M: To begin with, allow me to assert why I threw Lenin quotes at you. You originally claimed we are entering a period akin to that before the First World War, drawing on the example of the increasing war danger between the United States and Russia/China. I said, however, that this is not comparable because Russia/China do not have any neocolonies.
You respond by asserting that Germany and Austria-Hungary did not have any colonies; and that while there were "certain regions of extreme exploitation" such as the Balkans, these particular countries "had one of the largest and most sophisticated manufacturing economies in the world, in addition to a very well developed agrarian AND primary resource base". I, in turn, rather than responding to you in detail, provided you with quotes from Lenin to illustrate what he believed about World War I. Now let us turn to your actual arguments. “


L: You threw Lenin quotes at me because you are lazy and don’t know or don’t want to explain your ill thought out political economic theory, because you were unwilling to get off your ass and engage in serious thought. It was only by various degrees of harassment and confrontation that I compelled you to formulate this reply and now I must thank you, because with your central intellectual framework laid bare, the reasons behind your practice are demystified.

What’s even more damning, your claim that Russia or China don’t have neocolonies is abjectly false owing to recent developments by the Chinese state, which extend ‘development package’ tendrils westward to central Asia, India, Africa, and south to Oceania. As Beijing finalizes multi-billion dollar investment plans into Syria for the purpose of integrating the middle east into the ambitious Silk Road Project, you are writing that they are in a losing position of un-even trade and capital flow. How the Chinese functionaries and capitalists would shit themselves to death laughing from reading this! As if the West, Europeans and Americans, are the only powers with real historical agency today, and all others are victims.

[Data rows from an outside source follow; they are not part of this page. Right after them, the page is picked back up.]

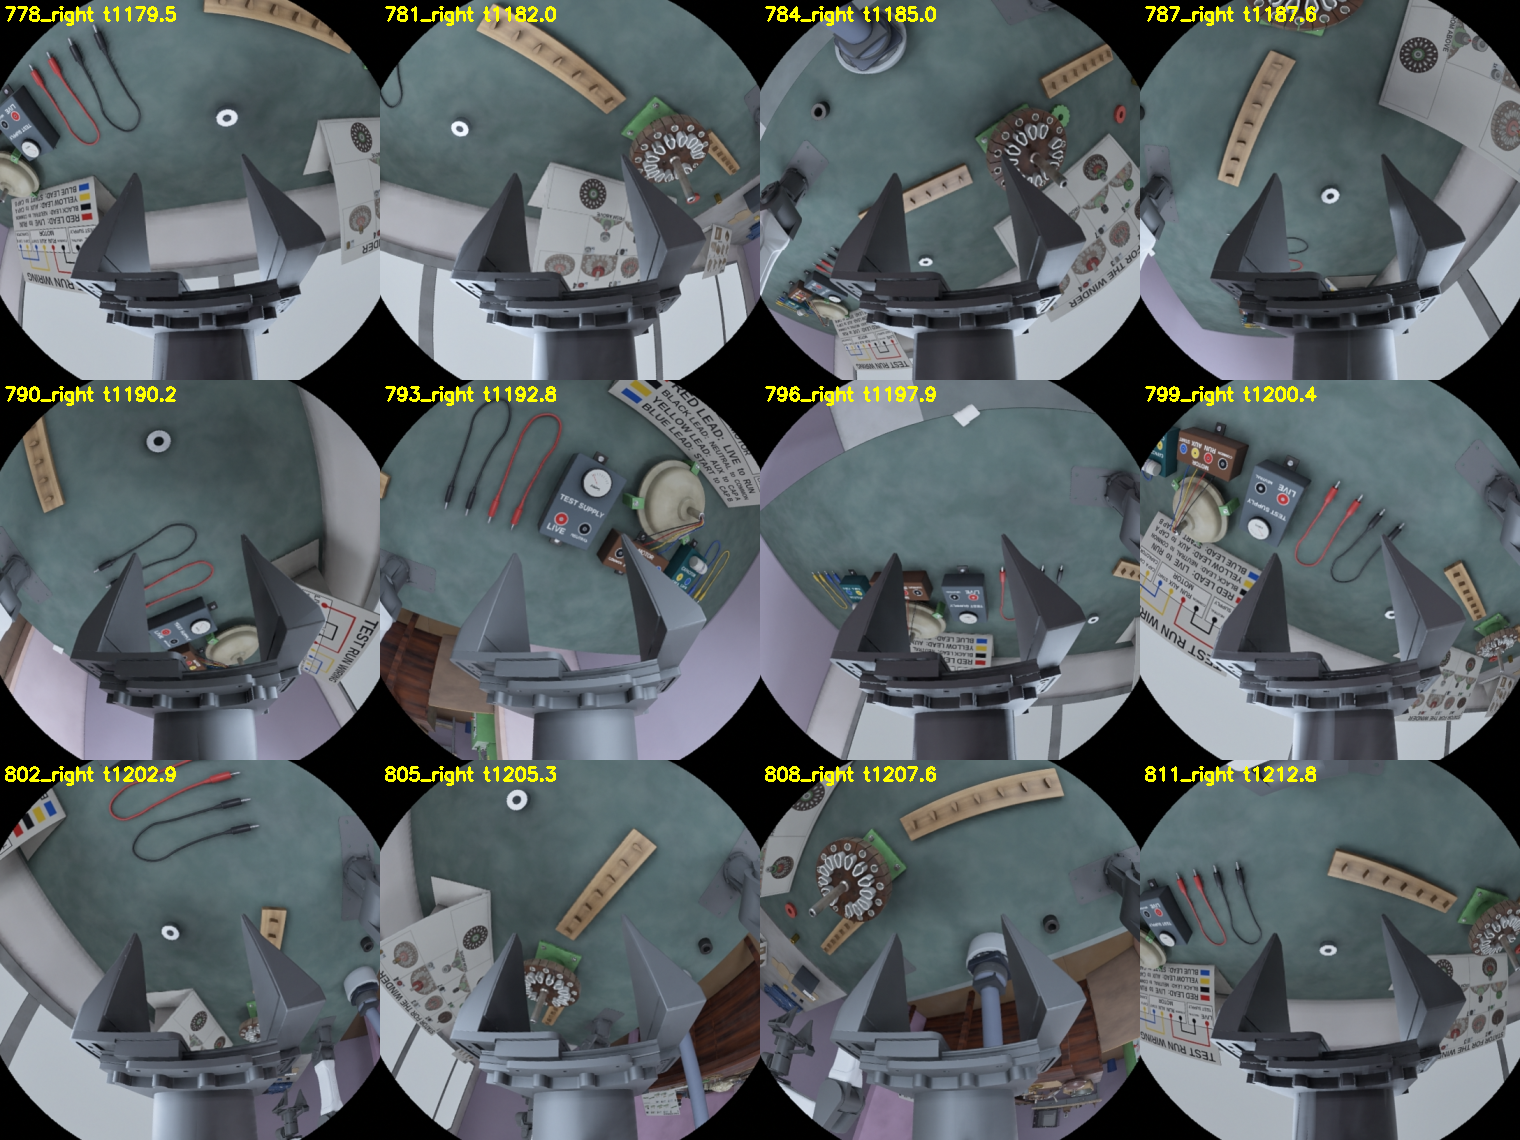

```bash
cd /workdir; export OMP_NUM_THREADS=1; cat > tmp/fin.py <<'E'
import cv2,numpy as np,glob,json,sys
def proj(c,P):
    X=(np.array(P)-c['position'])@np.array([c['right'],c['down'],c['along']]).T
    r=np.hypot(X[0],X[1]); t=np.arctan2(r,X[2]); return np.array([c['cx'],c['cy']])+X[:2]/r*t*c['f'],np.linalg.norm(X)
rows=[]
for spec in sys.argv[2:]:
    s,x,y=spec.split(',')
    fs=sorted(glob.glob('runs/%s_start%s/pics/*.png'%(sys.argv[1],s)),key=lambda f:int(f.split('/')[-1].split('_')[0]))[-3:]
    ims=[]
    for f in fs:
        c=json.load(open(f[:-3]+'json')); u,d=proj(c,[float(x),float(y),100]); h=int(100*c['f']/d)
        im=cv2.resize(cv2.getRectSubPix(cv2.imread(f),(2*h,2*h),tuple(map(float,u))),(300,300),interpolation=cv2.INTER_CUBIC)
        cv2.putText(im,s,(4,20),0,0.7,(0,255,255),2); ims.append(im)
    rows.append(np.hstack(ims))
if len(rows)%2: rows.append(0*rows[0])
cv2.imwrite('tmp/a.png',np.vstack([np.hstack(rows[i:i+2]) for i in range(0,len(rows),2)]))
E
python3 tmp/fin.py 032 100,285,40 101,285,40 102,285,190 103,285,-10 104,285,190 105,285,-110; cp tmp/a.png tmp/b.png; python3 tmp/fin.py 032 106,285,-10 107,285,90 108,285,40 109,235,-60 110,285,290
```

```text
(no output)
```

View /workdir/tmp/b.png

You make it evident that you do not understand the reasons why America is losing its hegemonic position, the contradictions in the long-standing practice of being world police and exporting capital, i.e, the system of seigniorage that has ripped industry away from America into the global South, and allowed nations like Brazil, China, etc, to stockpile the currency that is fleeing the North. The United States is on the verge of bankruptcy after failing as world policeman to keep backwaters like Afghanistan, Iraq, and Syria in line, the whole world is just waiting for the USD to go under, any minute now, like waiting for an old cow to finally die.


M: Lenin wrote that "this is a war between two groups of predatory Great Powers, and it is being fought for the partitioning of colonies, the enslavement of other nations, and advantages and privileges of the world market". To help make this point understandable, and therefore to explain why the contradiction between the United States and Russia/China does not lend itself towards imperialist world war *as such* (i.e. abstracting from geopolitics -- which would be totally unnecessary for, say, Germany and England), it is necessary to clear up confusion you have as to what drives the imperialist bourgeoisie. You write the following:
“the features of imperialism which Lenin espoused (control of sectors of a national mode of production for the chief purpose of resource extraction, enslavement to lower production costs and dramatically increase profit, to depress wages for the working class by having an army of slaves to employ, and to make profits off the mass introduction of desired commodities such as sugar, coffee, tobacco, etc.) an imperialism which had the distinguishing features of keeping non-capitalist nations, in other words, colonies or feudal states such as China, unable to transform their social relations into unbridled free market capitalism with a bourgeois civil society; representational democracy, etc, etc - that this form of imperialism does NOT exist today!”

First of all, the word 'features' here is vague. By this I mean that it lends itself towards confusing the form and essence of imperialism as analyzed by Lenin. By assuming that the particularities ('features') described by Lenin of early 20th century imperialism no longer hold, you assert that the above quote - about world war being a war for the right to enslave (both metaphorically and literally) oppressed nations - likewise no longer holds. Is it true that the particularities described in Lenin's day no longer hold; no one could seriously deny this. But, while I obviously cannot speak on Lenin's behalf, I would like to demonstrate that it is from the more generalized 'features' of imperialism that Lenin had analyzed, and not from the particularities he described, that he derived his theory of imperialist world war. It is in this sense that you are actually quite justified in assuming I am comparing the imperialism of yesterday with the imperialism of today; I likewise would compare the capitalism of yesterday with the capitalism of today.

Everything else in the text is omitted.